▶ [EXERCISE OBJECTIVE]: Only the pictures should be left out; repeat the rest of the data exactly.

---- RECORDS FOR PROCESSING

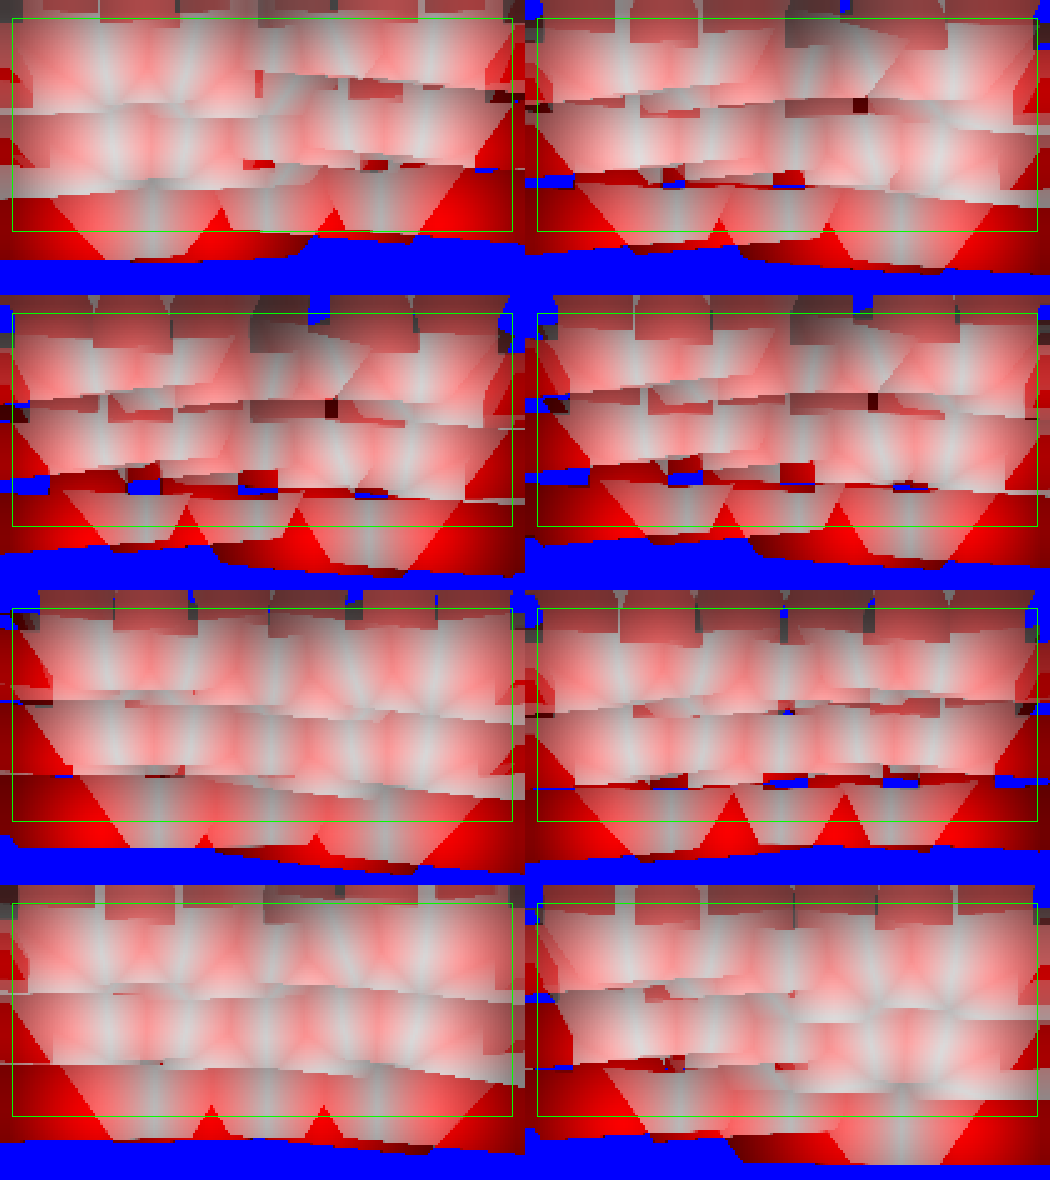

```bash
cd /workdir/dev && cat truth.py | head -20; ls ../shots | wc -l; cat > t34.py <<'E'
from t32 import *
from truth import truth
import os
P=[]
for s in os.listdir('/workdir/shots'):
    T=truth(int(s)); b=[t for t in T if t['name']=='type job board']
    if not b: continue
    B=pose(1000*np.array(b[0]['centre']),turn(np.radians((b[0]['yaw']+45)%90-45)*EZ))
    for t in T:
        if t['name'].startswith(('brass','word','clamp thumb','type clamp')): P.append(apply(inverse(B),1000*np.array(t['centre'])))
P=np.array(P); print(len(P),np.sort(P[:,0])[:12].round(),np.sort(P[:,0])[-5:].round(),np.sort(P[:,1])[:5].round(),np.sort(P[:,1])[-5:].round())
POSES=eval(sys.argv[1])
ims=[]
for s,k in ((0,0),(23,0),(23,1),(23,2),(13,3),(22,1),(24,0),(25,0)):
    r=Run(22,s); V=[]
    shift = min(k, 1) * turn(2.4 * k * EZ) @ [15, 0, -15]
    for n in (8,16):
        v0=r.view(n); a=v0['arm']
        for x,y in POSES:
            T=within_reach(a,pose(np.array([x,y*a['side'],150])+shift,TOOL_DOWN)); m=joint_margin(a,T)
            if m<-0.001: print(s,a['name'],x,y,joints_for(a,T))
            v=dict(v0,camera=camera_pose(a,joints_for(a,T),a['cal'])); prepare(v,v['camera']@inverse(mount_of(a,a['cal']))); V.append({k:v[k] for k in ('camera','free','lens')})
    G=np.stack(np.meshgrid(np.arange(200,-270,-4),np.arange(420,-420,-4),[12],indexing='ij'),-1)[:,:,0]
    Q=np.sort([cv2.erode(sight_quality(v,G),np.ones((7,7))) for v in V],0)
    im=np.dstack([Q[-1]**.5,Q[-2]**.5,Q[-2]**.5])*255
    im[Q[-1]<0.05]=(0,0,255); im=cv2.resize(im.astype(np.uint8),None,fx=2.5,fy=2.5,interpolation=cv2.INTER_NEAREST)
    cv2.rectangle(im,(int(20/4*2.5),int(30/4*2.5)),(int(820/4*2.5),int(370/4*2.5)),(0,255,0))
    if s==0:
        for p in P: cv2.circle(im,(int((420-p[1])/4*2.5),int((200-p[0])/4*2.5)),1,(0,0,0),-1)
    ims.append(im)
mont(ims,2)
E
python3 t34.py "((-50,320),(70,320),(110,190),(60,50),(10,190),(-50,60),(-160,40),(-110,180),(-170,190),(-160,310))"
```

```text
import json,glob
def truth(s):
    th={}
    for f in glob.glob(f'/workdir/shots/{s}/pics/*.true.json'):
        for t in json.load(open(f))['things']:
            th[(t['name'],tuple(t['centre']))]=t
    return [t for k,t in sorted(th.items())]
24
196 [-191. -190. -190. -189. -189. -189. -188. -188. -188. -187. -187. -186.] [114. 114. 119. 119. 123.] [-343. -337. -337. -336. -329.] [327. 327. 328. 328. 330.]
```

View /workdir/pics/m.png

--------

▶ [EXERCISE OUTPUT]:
```bash
cd /workdir/dev && cat truth.py | head -20; ls ../shots | wc -l; cat > t34.py <<'E'
from t32 import *
from truth import truth
import os
P=[]
for s in os.listdir('/workdir/shots'):
    T=truth(int(s)); b=[t for t in T if t['name']=='type job board']
    if not b: continue
    B=pose(1000*np.array(b[0]['centre']),turn(np.radians((b[0]['yaw']+45)%90-45)*EZ))
    for t in T:
        if t['name'].startswith(('brass','word','clamp thumb','type clamp')): P.append(apply(inverse(B),1000*np.array(t['centre'])))
P=np.array(P); print(len(P),np.sort(P[:,0])[:12].round(),np.sort(P[:,0])[-5:].round(),np.sort(P[:,1])[:5].round(),np.sort(P[:,1])[-5:].round())
POSES=eval(sys.argv[1])
ims=[]
for s,k in ((0,0),(23,0),(23,1),(23,2),(13,3),(22,1),(24,0),(25,0)):
    r=Run(22,s); V=[]
    shift = min(k, 1) * turn(2.4 * k * EZ) @ [15, 0, -15]
    for n in (8,16):
        v0=r.view(n); a=v0['arm']
        for x,y in POSES:
            T=within_reach(a,pose(np.array([x,y*a['side'],150])+shift,TOOL_DOWN)); m=joint_margin(a,T)
            if m<-0.001: print(s,a['name'],x,y,joints_for(a,T))
            v=dict(v0,camera=camera_pose(a,joints_for(a,T),a['cal'])); prepare(v,v['camera']@inverse(mount_of(a,a['cal']))); V.append({k:v[k] for k in ('camera','free','lens')})
    G=np.stack(np.meshgrid(np.arange(200,-270,-4),np.arange(420,-420,-4),[12],indexing='ij'),-1)[:,:,0]
    Q=np.sort([cv2.erode(sight_quality(v,G),np.ones((7,7))) for v in V],0)
    im=np.dstack([Q[-1]**.5,Q[-2]**.5,Q[-2]**.5])*255
    im[Q[-1]<0.05]=(0,0,255); im=cv2.resize(im.astype(np.uint8),None,fx=2.5,fy=2.5,interpolation=cv2.INTER_NEAREST)
    cv2.rectangle(im,(int(20/4*2.5),int(30/4*2.5)),(int(820/4*2.5),int(370/4*2.5)),(0,255,0))
    if s==0:
        for p in P: cv2.circle(im,(int((420-p[1])/4*2.5),int((200-p[0])/4*2.5)),1,(0,0,0),-1)
    ims.append(im)
mont(ims,2)
E
python3 t34.py "((-50,320),(70,320),(110,190),(60,50),(10,190),(-50,60),(-160,40),(-110,180),(-170,190),(-160,310))"
```

```text
import json,glob
def truth(s):
    th={}
    for f in glob.glob(f'/workdir/shots/{s}/pics/*.true.json'):
        for t in json.load(open(f))['things']:
            th[(t['name'],tuple(t['centre']))]=t
    return [t for k,t in sorted(th.items())]
24
196 [-191. -190. -190. -189. -189. -189. -188. -188. -188. -187. -187. -186.] [114. 114. 119. 119. 123.] [-343. -337. -337. -336. -329.] [327. 327. 328. 328. 330.]
```

View /workdir/pics/m.png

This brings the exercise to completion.